· 6 min read
Proposals

Proposal Template for Google Docs: Free + Editable

A free proposal template for Google Docs with every section freelancers need, plus tips for personalizing it without losing professionalism.

Proposal Template for Google Docs: Free + Editable

Google Docs is free, collaborative, accessible from any device, and most clients already have a Google account. It’s a practical place to build and maintain a freelance proposal template. Here’s the structure to use and the few formatting decisions that will make it look polished.

The Google Docs proposal template structure

Every section below maps to a question your client is asking when they read your proposal.

Header block

At the top: your name or business name, your email, the client’s name and company, the date, and a proposal number. Use a two-column table for this — your info on the left, client info on the right — then remove the table borders so it reads as clean text.

Project summary (50–80 words)

This section exists to prove you understood the brief. Restate the client’s situation in your own words — the problem they’re solving, what they’ve already tried, and what success looks like. Don’t copy-paste from their email. Paraphrase and show insight.

What you’ll deliver

Bullet-point list of specific deliverables. Each bullet should describe an output, not a task. “Brand identity package including primary logo, secondary logo, color palette, and typography guide, delivered in Figma and exported as print-ready files” is a deliverable. “Design your brand” is not.

Timeline

A simple table works best: Phase / Description / Duration / Notes.
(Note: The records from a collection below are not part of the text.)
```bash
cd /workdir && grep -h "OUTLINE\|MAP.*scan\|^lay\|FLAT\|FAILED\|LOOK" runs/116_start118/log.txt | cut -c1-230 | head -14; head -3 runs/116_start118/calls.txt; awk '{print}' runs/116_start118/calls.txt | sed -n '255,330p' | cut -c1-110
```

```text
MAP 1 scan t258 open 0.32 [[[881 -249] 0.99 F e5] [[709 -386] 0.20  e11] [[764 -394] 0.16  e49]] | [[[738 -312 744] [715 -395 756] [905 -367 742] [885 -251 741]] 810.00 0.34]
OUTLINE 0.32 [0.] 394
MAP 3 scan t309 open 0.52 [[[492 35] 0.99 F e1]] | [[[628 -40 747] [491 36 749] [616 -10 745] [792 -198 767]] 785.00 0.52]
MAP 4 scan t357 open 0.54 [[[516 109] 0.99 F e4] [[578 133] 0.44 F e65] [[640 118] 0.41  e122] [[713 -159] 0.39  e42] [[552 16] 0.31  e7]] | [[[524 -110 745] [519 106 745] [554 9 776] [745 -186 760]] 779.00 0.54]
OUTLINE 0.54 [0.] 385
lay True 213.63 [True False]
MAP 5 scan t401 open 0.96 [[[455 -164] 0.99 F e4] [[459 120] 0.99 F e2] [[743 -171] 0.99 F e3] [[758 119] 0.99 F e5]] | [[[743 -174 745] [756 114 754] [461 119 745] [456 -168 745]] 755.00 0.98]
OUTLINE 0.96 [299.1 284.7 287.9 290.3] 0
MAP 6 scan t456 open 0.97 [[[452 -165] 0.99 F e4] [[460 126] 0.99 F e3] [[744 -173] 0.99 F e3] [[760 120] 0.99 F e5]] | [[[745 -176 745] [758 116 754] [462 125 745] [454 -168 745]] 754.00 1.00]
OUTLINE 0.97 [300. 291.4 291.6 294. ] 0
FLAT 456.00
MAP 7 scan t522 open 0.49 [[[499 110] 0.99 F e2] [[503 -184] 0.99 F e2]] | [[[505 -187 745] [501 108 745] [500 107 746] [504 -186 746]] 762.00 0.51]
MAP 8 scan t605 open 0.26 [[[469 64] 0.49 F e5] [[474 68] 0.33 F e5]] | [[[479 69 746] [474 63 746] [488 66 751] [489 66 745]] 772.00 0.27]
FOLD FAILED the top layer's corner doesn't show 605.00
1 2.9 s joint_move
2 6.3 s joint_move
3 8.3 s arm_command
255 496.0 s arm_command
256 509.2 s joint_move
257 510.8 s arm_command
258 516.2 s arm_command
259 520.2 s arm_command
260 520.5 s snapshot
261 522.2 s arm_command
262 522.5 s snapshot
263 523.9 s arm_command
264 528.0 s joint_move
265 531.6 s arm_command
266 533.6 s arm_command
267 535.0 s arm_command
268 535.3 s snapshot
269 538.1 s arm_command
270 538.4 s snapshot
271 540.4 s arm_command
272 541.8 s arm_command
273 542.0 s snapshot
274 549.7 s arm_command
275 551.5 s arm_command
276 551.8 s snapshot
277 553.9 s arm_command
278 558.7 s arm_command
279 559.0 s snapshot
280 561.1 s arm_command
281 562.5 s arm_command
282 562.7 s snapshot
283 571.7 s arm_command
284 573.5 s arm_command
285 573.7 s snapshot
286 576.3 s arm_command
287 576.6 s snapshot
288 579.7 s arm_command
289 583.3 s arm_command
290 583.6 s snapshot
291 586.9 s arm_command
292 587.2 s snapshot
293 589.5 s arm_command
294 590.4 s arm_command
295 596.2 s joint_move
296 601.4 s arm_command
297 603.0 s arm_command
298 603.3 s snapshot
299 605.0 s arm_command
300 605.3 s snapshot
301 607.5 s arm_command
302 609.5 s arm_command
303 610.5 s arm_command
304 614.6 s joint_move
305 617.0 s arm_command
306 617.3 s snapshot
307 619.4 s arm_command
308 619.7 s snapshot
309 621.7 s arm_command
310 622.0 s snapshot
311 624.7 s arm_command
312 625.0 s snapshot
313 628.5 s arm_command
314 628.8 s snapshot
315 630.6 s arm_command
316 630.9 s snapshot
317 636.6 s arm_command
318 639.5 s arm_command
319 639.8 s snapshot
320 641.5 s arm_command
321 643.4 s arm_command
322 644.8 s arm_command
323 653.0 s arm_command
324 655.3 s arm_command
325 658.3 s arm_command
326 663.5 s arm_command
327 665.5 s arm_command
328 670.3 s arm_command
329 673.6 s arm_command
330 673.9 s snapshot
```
For a short project, three rows is fine. For longer ones, go up to six or seven. Don’t write out the timeline in prose — tables scan faster.

Investment

Your total price, payment terms, and what triggers each payment. Keep this section short. Clients don’t need a breakdown of how you arrived at the number unless you’re doing hourly billing — in which case, show rate × estimated hours.

About you

Two or three sentences maximum. Lead with your most relevant credential for this specific project, not a general bio. “I’ve built e-commerce stores for 14 direct-to-consumer brands, including [X], which hit a 3.1% conversion rate within 60 days of launch.”

Next step

One clear instruction. “Reply to this email with ‘approved’ and I’ll send the contract and first invoice within 24 hours” or “Sign below and return — we’ll schedule a kickoff call the same week.” Remove any ambiguity about what happens after the client says yes.

Formatting a Google Docs proposal

Google Docs formatting pitfalls to avoid:

Don’t use the default body font and heading styles. They work fine, but setting a custom heading style (Heading 1, Heading 2 from the styles dropdown) makes the document look intentional rather than default.

Use clear spacing between sections. Select a section heading, go to Format > Paragraph styles > Heading 1, and set 12pt space before the paragraph. This gives the document breathing room without manual line breaks.

Add your logo at the top using Insert > Image. Resize to 100–150px height max. Don’t let it dominate the page.

Set a consistent footer: your business name, email, “Proposal [number] — Confidential.” Insert it via Insert > Headers & Footers > Footer.

Before sending, always export the finished proposal as a PDF. Go to File > Download > PDF Document. This preserves your formatting exactly and prevents clients from accidentally editing the document.

Setting up your master template

The right way to maintain a Google Docs proposal template:

  1. Build your template with all seven sections
  2. Name it “PROPOSAL TEMPLATE — DO NOT EDIT”
  3. Move it to a dedicated “Templates” folder in your Google Drive
  4. When you need a new proposal, right-click > Make a copy, rename it “Proposal — [Client Name] — [Date]”
  5. Fill in the client-specific sections
  6. Export as PDF, send

Never work directly in your master template. One accidental save and you’ve overwritten weeks of refinement.

When to use Google Docs vs. proposal software

Google Docs proposals work for:

  • Projects under $3–5K where speed matters more than tracking
  • Clients who specifically prefer document attachments
  • Situations where you’re iterating with the client in real time (they can leave comments)

The gap shows up when you need to know if the client actually opened the proposal. A PDF attachment gives you nothing. A Google Docs link gives you nothing useful either — Docs shows you when someone with edit access modified it, not when a view-only reader opened it.

Proposal software like Waco sends a tracked link so you see exactly when the client opens it and how much time they spend on each section. For proposals over $5K, that visibility changes how you follow up. You stop guessing and start responding to actual behavior.

For quick, simple projects, your Google Docs template does the job. Build it once, refine it over a few proposals, and you’ll have a solid foundation that takes 30–40 minutes to customize for each new client.